Corriere della Sera, 8 ottobre 2022
Bibi Santi 91, la pornostar nella faida tra trapper
Un mese fa. Il 9 settembre. Per due volte «Simba la Rue», violando le disposizioni del gip, s’era messo al telefono. Voleva farlo, continuava a farlo, doveva farlo, grazie al cellulare prestatogli da una suora, impiegata nella comunità di recupero in cui il 20enne era finito su decisione dei giudici del Riesame per l’incompatibilità del suo quadro clinico con la prigione. «Simba la Rue», che si chiama Mohamed Lamine Saida, è nato a Tunisi e ha residenza in provincia di Como, aveva necessità di parlare con Barbara Boscali, 31 anni, appartamento a Treviolo, 10 mila abitanti in provincia di Bergamo. Era la sua fidanzata. Era perché la donna, di professione artista hard con il nome d’arte di «Bibi Santi 91», lo ha tradito. L’ha consegnato ai rivali della banda di «Baby Touché»; e ha rischiato di farlo uccidere. Questioni di uno spazio infinitesimale, e una delle dieci coltellate gli avrebbe provocato ferite letali.

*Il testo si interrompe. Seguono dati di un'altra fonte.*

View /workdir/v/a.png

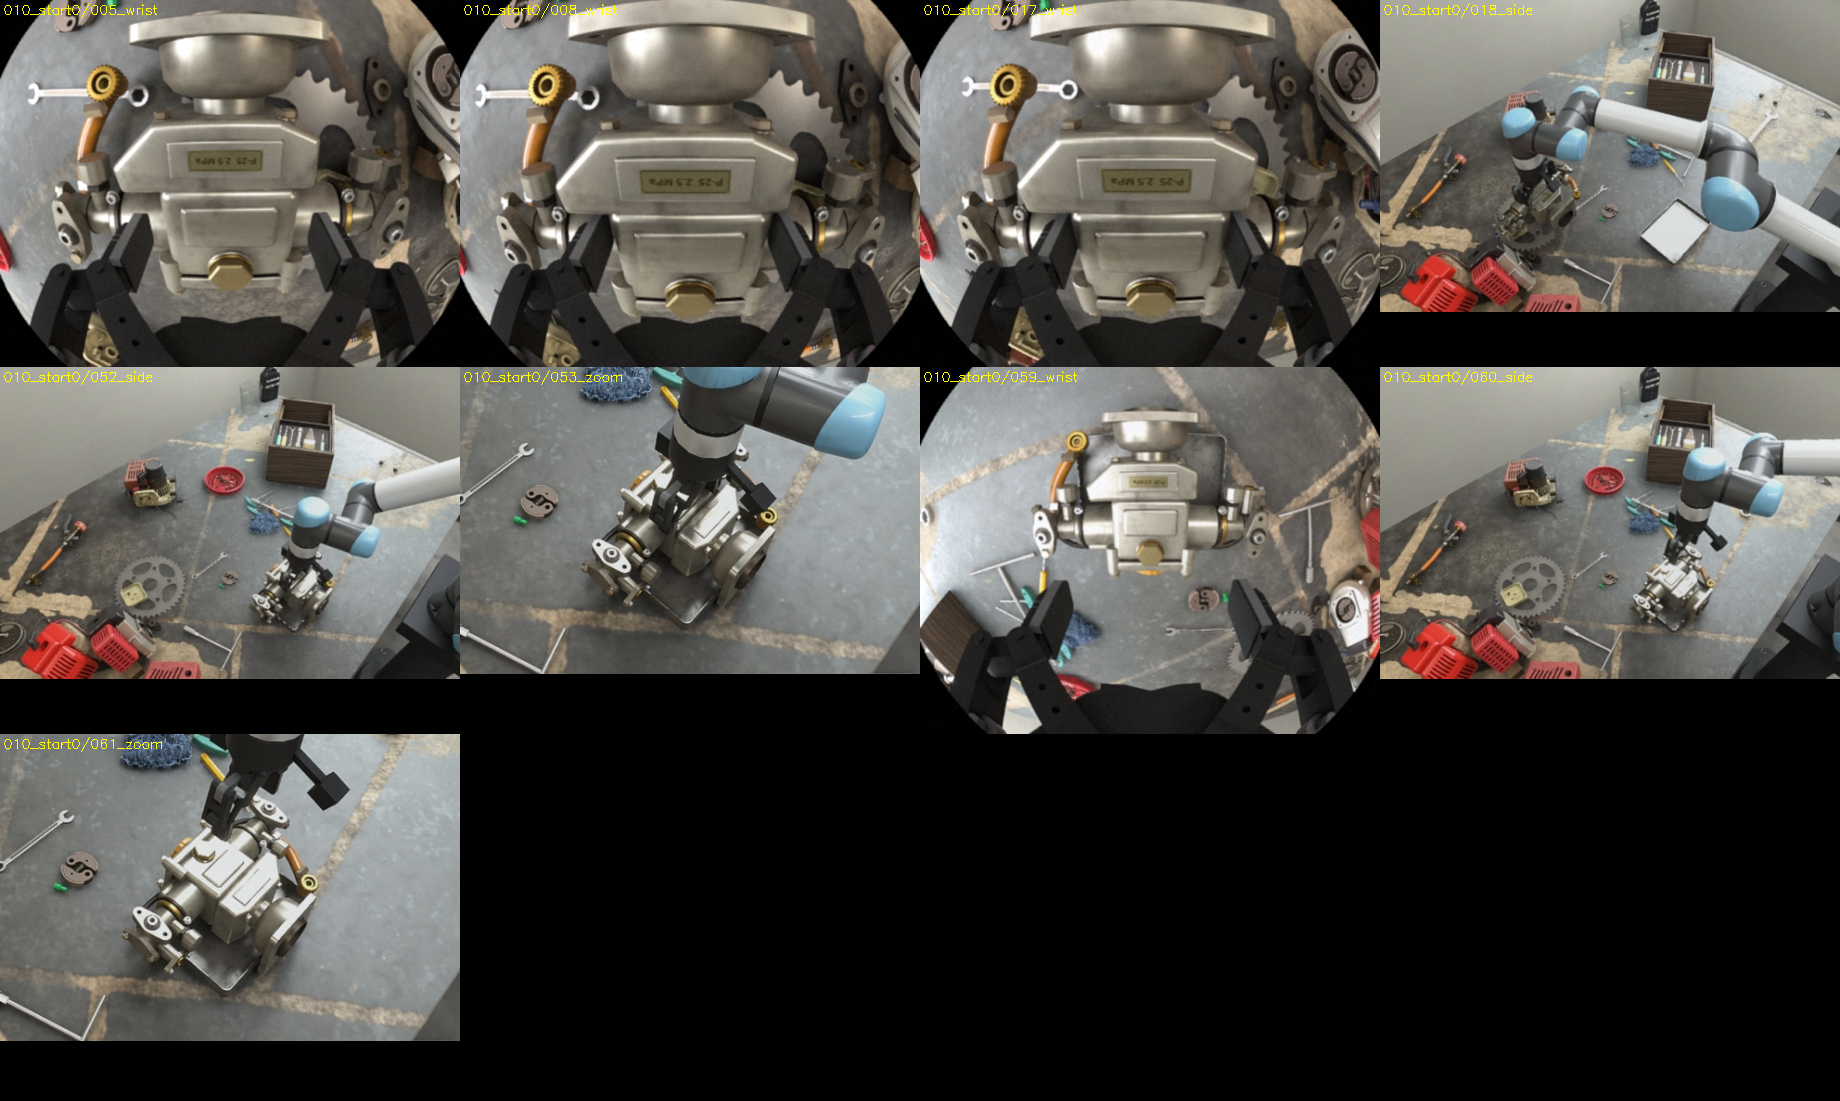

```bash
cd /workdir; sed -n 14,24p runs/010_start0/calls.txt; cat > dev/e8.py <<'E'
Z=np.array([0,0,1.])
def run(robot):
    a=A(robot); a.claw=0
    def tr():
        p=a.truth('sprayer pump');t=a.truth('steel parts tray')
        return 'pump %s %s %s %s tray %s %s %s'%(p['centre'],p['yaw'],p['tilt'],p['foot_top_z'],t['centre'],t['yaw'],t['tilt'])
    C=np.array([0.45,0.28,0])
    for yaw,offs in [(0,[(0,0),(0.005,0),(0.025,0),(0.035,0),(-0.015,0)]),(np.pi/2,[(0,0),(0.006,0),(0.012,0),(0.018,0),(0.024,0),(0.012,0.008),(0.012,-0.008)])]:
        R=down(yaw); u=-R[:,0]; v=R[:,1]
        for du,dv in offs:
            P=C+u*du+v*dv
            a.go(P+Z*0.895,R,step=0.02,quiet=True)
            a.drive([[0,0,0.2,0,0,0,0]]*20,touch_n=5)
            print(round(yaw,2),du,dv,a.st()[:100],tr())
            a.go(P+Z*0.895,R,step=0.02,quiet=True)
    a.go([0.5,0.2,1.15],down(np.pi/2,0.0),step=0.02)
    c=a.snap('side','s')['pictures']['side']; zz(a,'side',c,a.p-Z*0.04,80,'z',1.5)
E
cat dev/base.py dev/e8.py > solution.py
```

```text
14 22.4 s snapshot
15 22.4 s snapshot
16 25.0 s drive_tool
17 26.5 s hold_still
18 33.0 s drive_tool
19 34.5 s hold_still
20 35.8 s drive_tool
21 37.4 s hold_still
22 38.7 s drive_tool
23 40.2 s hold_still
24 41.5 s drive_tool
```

Saida aveva già dei dubbi su Barbara, fra le 4 persone arrestate nell’indagine (non conclusa) di Bergamo per ricostruire le responsabilità dell’aggressione. Già da subito, dinanzi agli investigatori, aveva recitato la sua parte. Choc, disperazione in conseguenza di un «agguato improvviso»: lei e «Simba la Rue» stavano sulla macchina di quest’ultimo, una Mercedes nera; avevano trascorso la serata proprio su insistenza di Boscali, della quale si dice sia stata legata sentimentalmente ad altri «soldati» delle gang; Saida guidava verso l’abitazione della fidanzata, che intanto aveva fornito agli aggressori in attesa l’esatta collocazione degli spostamenti.
Dopo quella telefonata con il cellulare della suora, la donna aveva chiamato la medesima religiosa la quale, a sua volta, aveva fornito ampie garanzie sul fatto che i due si sarebbero ancora potuti sentire. Avrebbe fatto da tramite.
Ora, nella complessa gestione del fenomeno, che rimanda alle dinamiche delle banlieue francesi, e sollecita plurime domande riguardo al ruolo dei social network che riflettono, senza spesso ricevere nessun accenno critico, il divismo di ragazzini contro le regole – ogni regola – fin dalle elementari, il questore Giuseppe Petronzi e il generale dei carabinieri Iacopo Mannucci Benincasa hanno avviato percorsi sì di sofisticata investigazione ma insieme di vera comprensione della realtà. Delle dinamiche. Degli spazi nei quali si muovono i trapper. Dei contesti geografici (sempre più paesi della provincia). Delle possibilità per colpire ma anche gestire in prevenzione. E va da sé che le comunità, al netto dello sforzo in solitaria per offrire alternative alla galera, sono una voce – e parimenti lo sono le pur parziali misure in possesso della magistratura – dell’articolato scenario. Che interseca anime perse, bugie, pose da diabolici giocatori di poker, abissi umani che s’incrociano senza che quell’incontro divenga un salvifico abbraccio di naufraghi.
Tra le telefonate intercettate Saida-Boscali, eccone una. Risale al 10 luglio. Già era rivelatrice. Saida: «Mi sono rotto il c… delle tue tarantelle». Boscali: «Vieni qua, ti prego». «Mi chiami e dici che ti stai drogando, che ti stai facendo...». «Tu Simba vedi tutto negativo». «Io ti compro tutte le cose...». «Senti, quel figlio di p… voleva umiliarti, aveva paura a venire da solo e ha mandato gli amici…». Saida: «Ma mi hai venduto o no?». Boscali: «A me nessuno mi ha pagato».